There is a *lot* of mathematics to learn to implement your use case properly.  This is the first step which must be mastered.  Much of it should be familiar to varying degrees with varying terminology. 

Random Data
Bendat & Piersol
4th ed

The 2nd book is Mallat.  It's an essential bridge into the mathematics of modern DSP.  I had it for years in  a couple of editions, but only used it as a reference,  I never read it through. Just looked at the pictures which are very cool.  Foucart & Rauhut made me realize I needed to fill a gap in my knowledge so I read Mallat which resolved the matter.   For years I just used the back part of Mallat and skipped the wavelet discussion.  But wavelet mathematics are important to sparse L1 pursuits in general.

A Wavelet Tour of Signal Processing
Stephane Mallat
3rd ed

The discussion in Mallat of sparse L1 pursuits is quite adequate for actual practice in a wide range of applications. As it is 10 years old, a new edition should be out soon.

The next thing to be done is collect data on motors, good and bad.  As current screening is manual, put up a waterfall display of the the last N tests for the manual tester to classify as good or bad. Put that monitor in portrait mode.  Also present mean, median, mode and standard deviation A(f) plots on a landscape oriented monitor.  Record all the data and then start running analyses per B&P.  But involve the current testers and the rework staff.  The latter  should repeat the test in a quieter setting, rework the motor noting what was done. and record the motor after rework.

That data is what validates the process.  The people who have been doing it say it works.  Move them to the another bottleneck and repeat.  It's important that success bring them better jobs. 

For a test to be useful it needs to last for several rotations of the slowest shaft.  Testing for shorter periods just means some things are not tested.

It's important to note that all the gear work driven by the motor has a harmonic or sub-harmonic relationship to the motor speed.  A good assembly will have a tone at the shaft speed and that times the number of teeth on each gear spinning at that speed.  Other patterns present will indicate the presence of a variation in the gear contact.

FWIW  So far as I can tell sparse L1 pursuits are at the heart of "deep learning" which in turn is just "neural nets" which made the great innovation of  solving an unknown equation the program picked out, done over.  You just hope it has something to do with what you wanted.   What can I say?  I've been to a lot of dog and pony shows.
rhb:
I've been contemplating the problem. Both SVD-KL and sparse L1 pursuits require models of good and bad devices.  Those are easy to accumulate over time, but what to do to start?
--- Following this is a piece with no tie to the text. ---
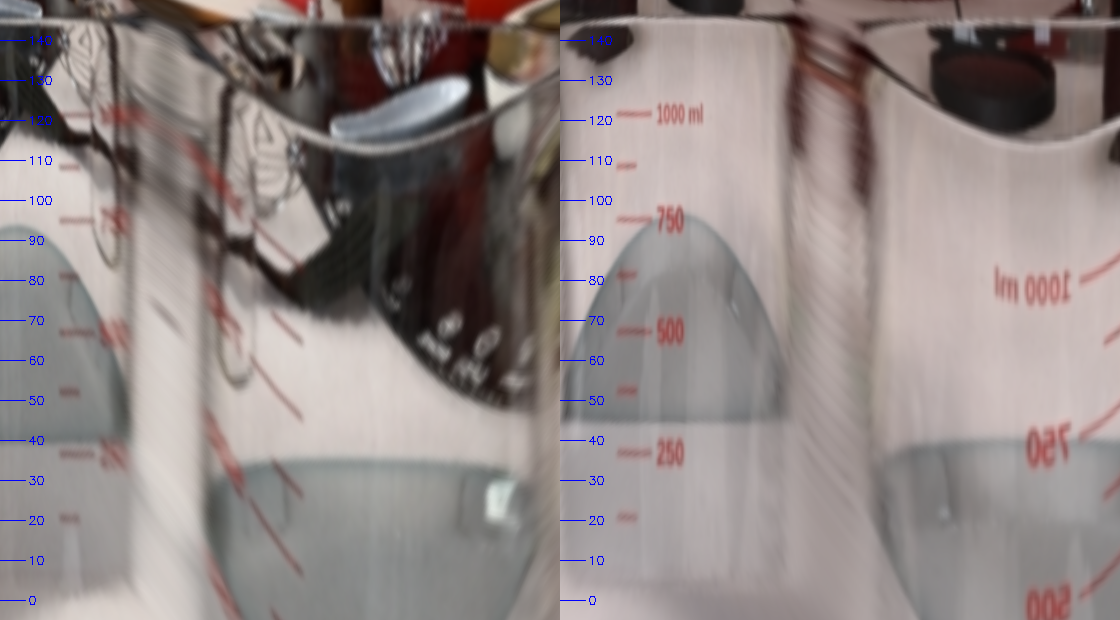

Get some golden samples of good gearmotors,  count the teeth on all the shafts so you know what multiples of the shaft rotations there will be spectral peaks, make a long recording so that you can average 10,000 FFTs.  Do this in a quiet area and identify all the spectral peaks.

In the line setting, record the ambient noise, run the motor and record it and the noise.  Difference the two recordings and then examine  the residual difference  from the reference recording.

You need to make sure the recordings have multiple full revolutions of all shafts so that all the teeth get checked.

My general thinking is that if you make several ambient noise recordings with gearmotor recordings in between, defective units should be apparent from looking at the residual of the gearmotor - ambient noise - golden reference  averaged spectra. and that simply summing the residual would give you a good initial pass/fail.  In any case, rework should have a well isolated sound chamber to record motors before and after rework to collect the data for more sophisticated models.  You might well find that there are only a few bad unit spectra.